Battery life is determined by the phone, not the carrier. FWIW, I
tried switching from digital to GSM on ATT and the battery life on the
phone was just awful! It was a Motorola V505 and I could barely get 1
hour of talk time and 2 days of standby out of it. But at least the
GSM coverage was also terrible! Nowhere near as good as digital here
in Colorado. Needless to say, I went back to my original digital
service and trusty Nokia.
- 02-05-2005, 04:29 PM #3Evan PlattGuest
Re: GSM better batterly life than CDMA?
On Fri, 04 Feb 2005 17:32:03 -0800, Joseph <[email protected]>
wrote:
>*Not* true. CDMA phones get much worse battery life than either GSM
>or TDMA. CDMA phones are more active and are doing more than the
>equivalent TDMA or GSM phones.
The most important factor is coverage. I have a 7135 on Verizon. With
a full signal, I can go 2-3 days with about an hour a day talk time.
However a job site I was at for a few weeks, the coverage in the
building was spotty. At 7 PM, the battery was almost dead.
--
To reply, remove TheObvious from my e-mail address.
- 02-05-2005, 04:39 PM #4KleinGuest
Re: GSM better batterly life than CDMA?
On Sat, 05 Feb 2005 14:29:21 -0800, Evan Platt
<[email protected]> wrote:
>On Fri, 04 Feb 2005 17:32:03 -0800, Joseph <[email protected]>
>wrote:
>
>>*Not* true. CDMA phones get much worse battery life than either GSM
>>or TDMA. CDMA phones are more active and are doing more than the
>>equivalent TDMA or GSM phones.
>
>The most important factor is coverage. I have a 7135 on Verizon. With
>a full signal, I can go 2-3 days with about an hour a day talk time.
>However a job site I was at for a few weeks, the coverage in the
>building was spotty. At 7 PM, the battery was almost dead.
Usually, the reason for this is that when the phone loses a digital
signal it will drop back to analog and try to work there. Analog uses
battery charge at a much higher rate than CDMA digital. Most dual or
triple mode phones give you the option to use digital only which will
pretty much eliminate this problem. In a decent coverage area, CDMA
phones will use battery at a significantly lower rate than any other
technology.
Klein
Klein's 1st law: "if you haven't tested it, it doesn't work."

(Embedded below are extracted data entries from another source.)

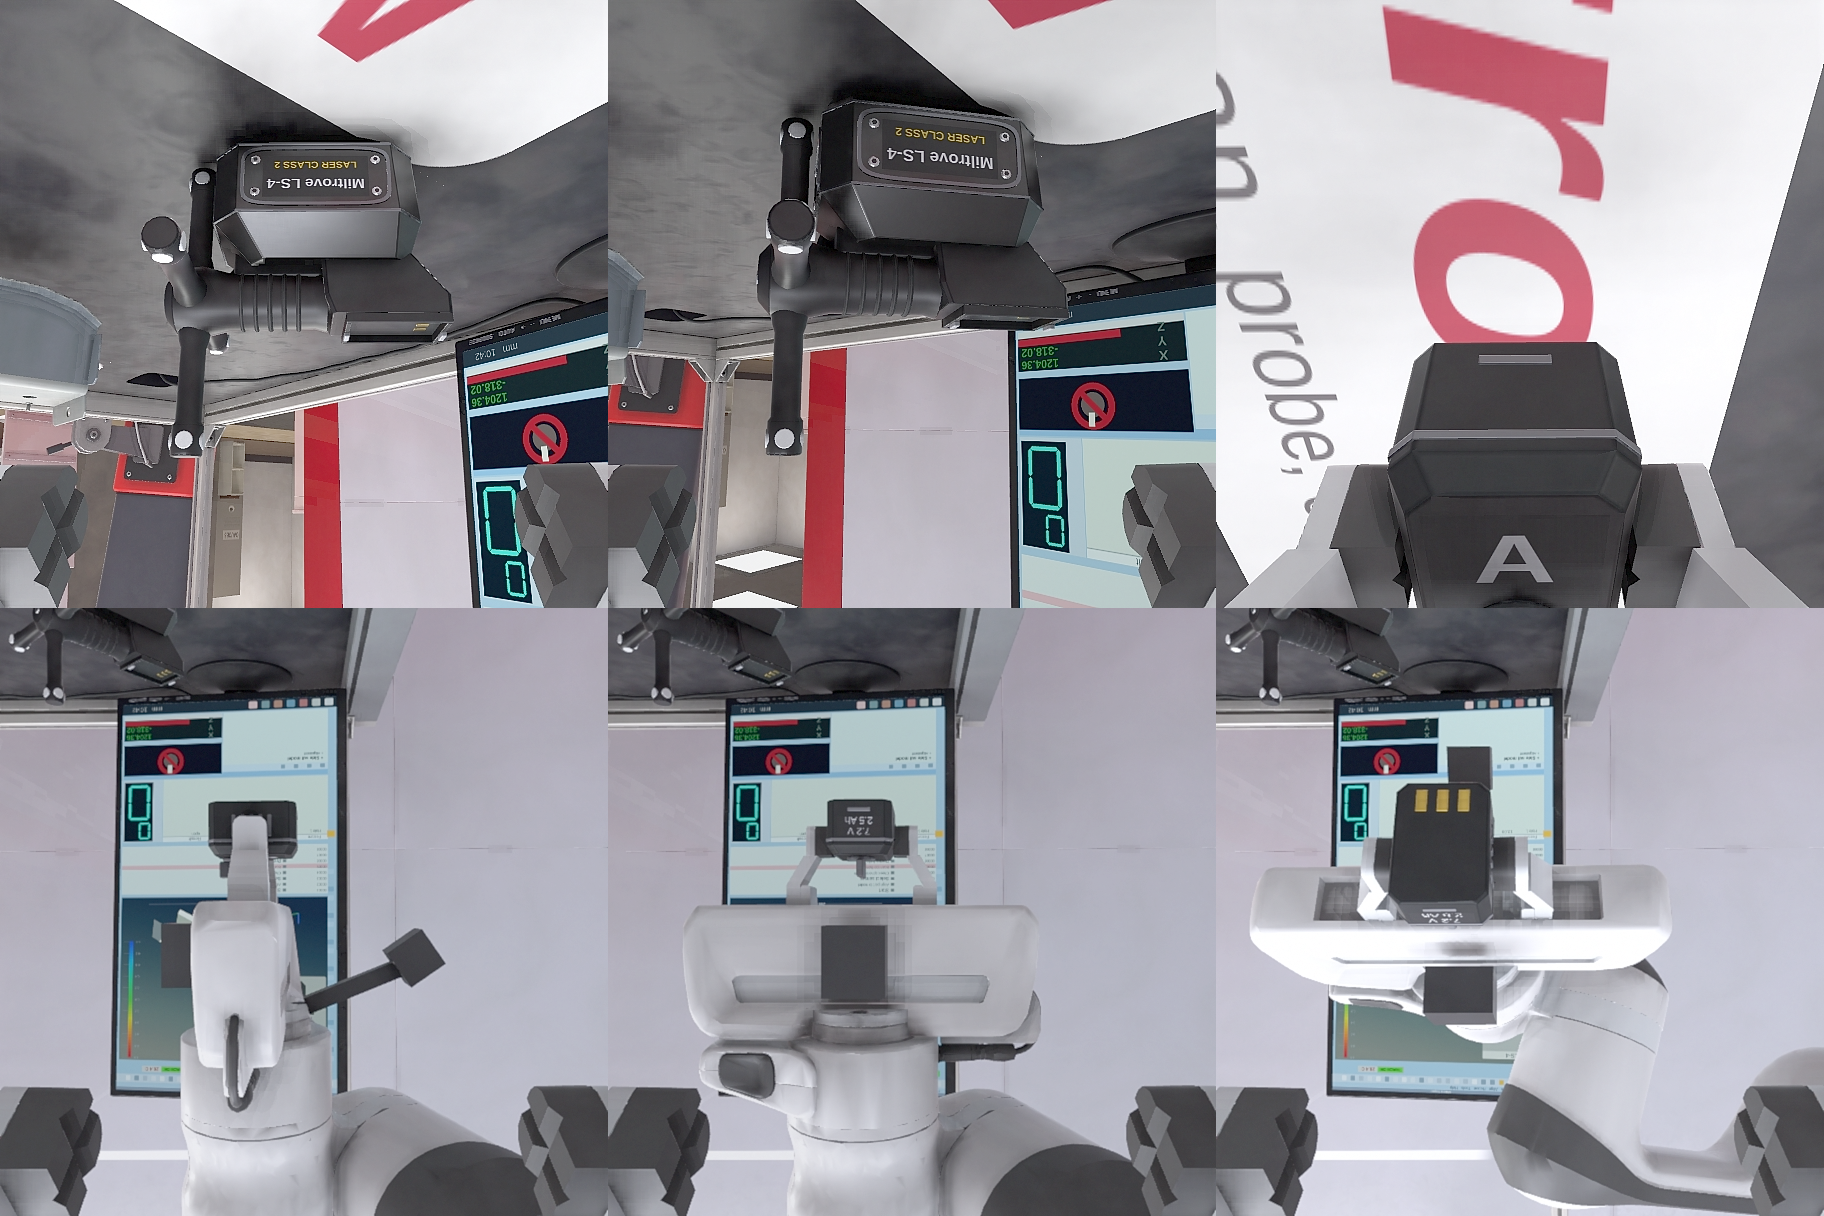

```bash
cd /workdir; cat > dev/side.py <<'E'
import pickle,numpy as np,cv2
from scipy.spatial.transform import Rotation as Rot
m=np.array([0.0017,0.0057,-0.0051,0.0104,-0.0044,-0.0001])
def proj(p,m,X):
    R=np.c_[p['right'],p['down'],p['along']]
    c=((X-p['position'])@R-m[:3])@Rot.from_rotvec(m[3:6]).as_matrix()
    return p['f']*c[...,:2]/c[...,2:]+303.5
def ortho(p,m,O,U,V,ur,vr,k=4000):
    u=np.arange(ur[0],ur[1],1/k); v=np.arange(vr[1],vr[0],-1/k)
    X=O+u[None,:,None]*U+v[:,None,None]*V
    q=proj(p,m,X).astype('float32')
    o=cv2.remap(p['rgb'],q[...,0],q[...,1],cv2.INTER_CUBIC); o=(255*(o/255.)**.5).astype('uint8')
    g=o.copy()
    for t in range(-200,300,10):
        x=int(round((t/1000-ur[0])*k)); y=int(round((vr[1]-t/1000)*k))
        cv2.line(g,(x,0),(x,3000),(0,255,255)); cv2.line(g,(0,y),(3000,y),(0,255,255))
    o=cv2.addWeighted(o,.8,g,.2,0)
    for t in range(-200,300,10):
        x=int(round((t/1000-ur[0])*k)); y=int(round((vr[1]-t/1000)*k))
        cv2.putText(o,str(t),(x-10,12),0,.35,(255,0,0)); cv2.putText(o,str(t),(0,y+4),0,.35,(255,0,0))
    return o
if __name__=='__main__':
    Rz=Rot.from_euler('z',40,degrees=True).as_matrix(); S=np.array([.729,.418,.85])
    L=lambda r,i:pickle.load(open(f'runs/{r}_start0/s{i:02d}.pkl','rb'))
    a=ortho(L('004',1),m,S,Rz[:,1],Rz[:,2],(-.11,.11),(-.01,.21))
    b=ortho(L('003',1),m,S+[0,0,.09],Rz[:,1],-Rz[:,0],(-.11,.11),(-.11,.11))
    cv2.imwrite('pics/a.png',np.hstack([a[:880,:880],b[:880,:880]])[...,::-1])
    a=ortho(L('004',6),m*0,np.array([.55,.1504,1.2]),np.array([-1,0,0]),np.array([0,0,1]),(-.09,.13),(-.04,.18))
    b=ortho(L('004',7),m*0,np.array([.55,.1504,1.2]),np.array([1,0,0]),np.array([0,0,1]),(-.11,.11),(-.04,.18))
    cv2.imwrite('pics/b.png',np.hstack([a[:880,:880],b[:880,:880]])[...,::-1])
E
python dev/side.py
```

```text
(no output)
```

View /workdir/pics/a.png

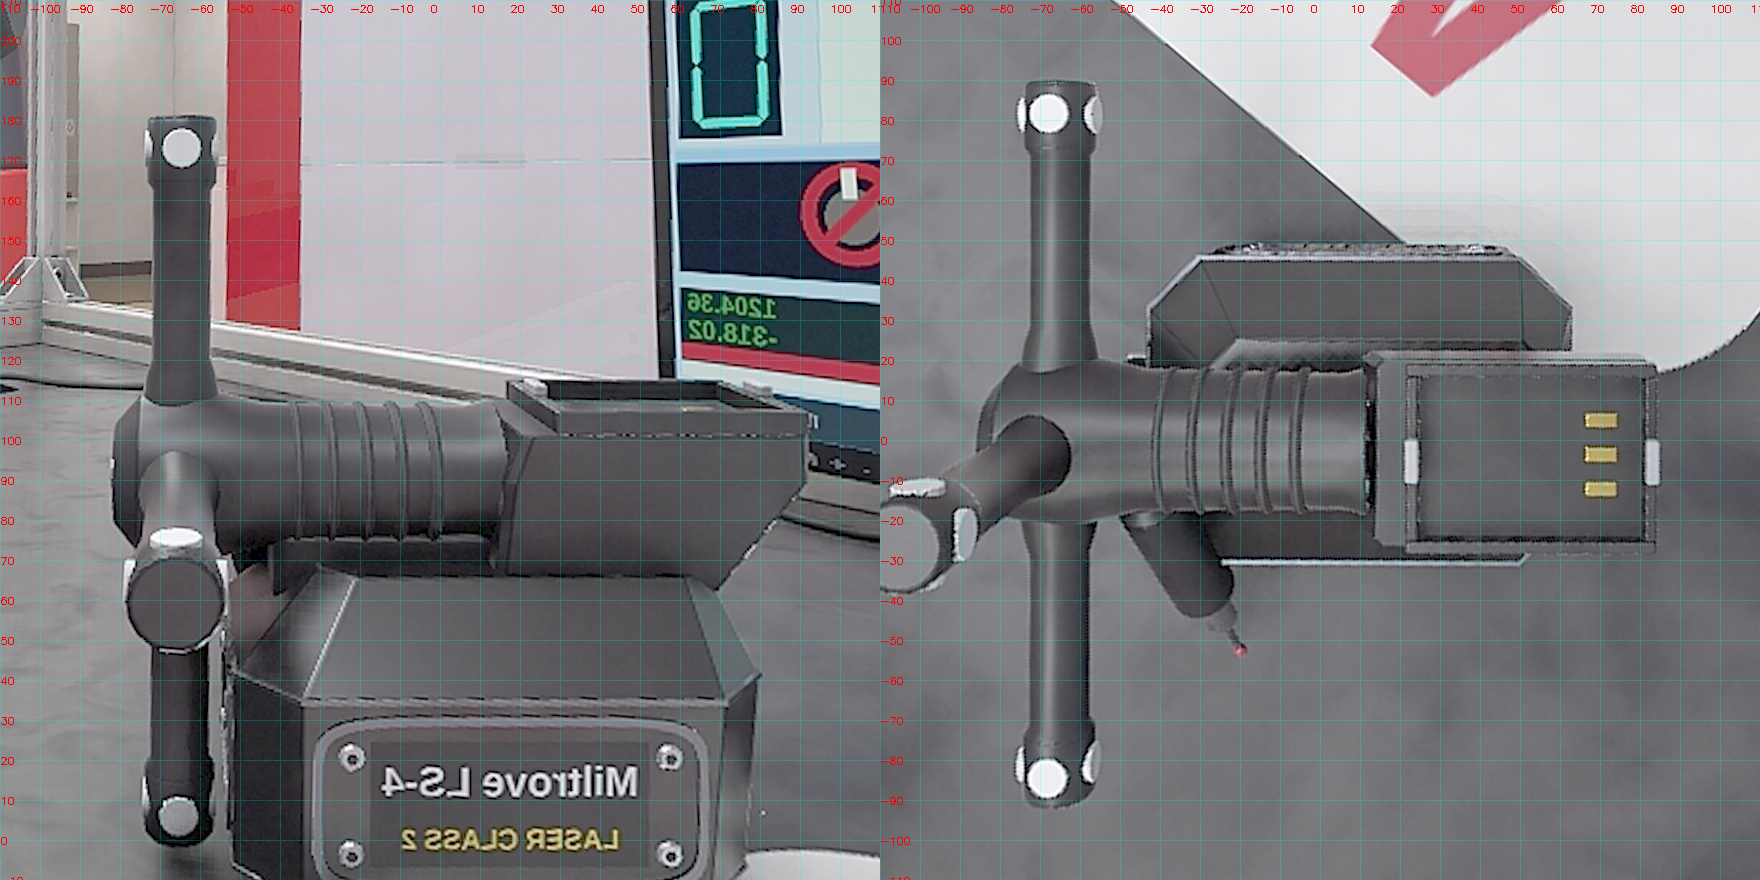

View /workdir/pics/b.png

- 02-05-2005, 07:30 PM #5Jeff JohnsonGuest
Re: GSM better batterly life than CDMA?
Wow,,,lots of different opinions on this one. I thought it would have been
cut and dry. I don't think I use Analog at all on my sprint as I stay in the
city. Of course I also know to take the manufacturers battery life with a
grain of salt.
Jeff Johnson" <[email protected]> wrote in message
news:[email protected]...
>I have been on sprint for some year and am considering cingular/att---there
>is a dead hole around my house with sprint I cant stand. It seems like all
>the phones on cingular have much better battery life than sprint. I have
>one of those huge Sanyo speakerphones that has 7 hour talk time with an
>extended battery---but I see that time on some of the small cingular
>phones?
>
- 02-06-2005, 07:45 AM #6Evan PlattGuest
Re: GSM better batterly life than CDMA?
On Sat, 05 Feb 2005 15:39:23 -0700, Klein <[email protected]> wrote:
>Usually, the reason for this is that when the phone loses a digital
>signal it will drop back to analog and try to work there. Analog uses
>battery charge at a much higher rate than CDMA digital. Most dual or
>triple mode phones give you the option to use digital only which will
>pretty much eliminate this problem. In a decent coverage area, CDMA
>phones will use battery at a significantly lower rate than any other
>technology.
I had turned analog off.
--
To reply, remove TheObvious from my e-mail address.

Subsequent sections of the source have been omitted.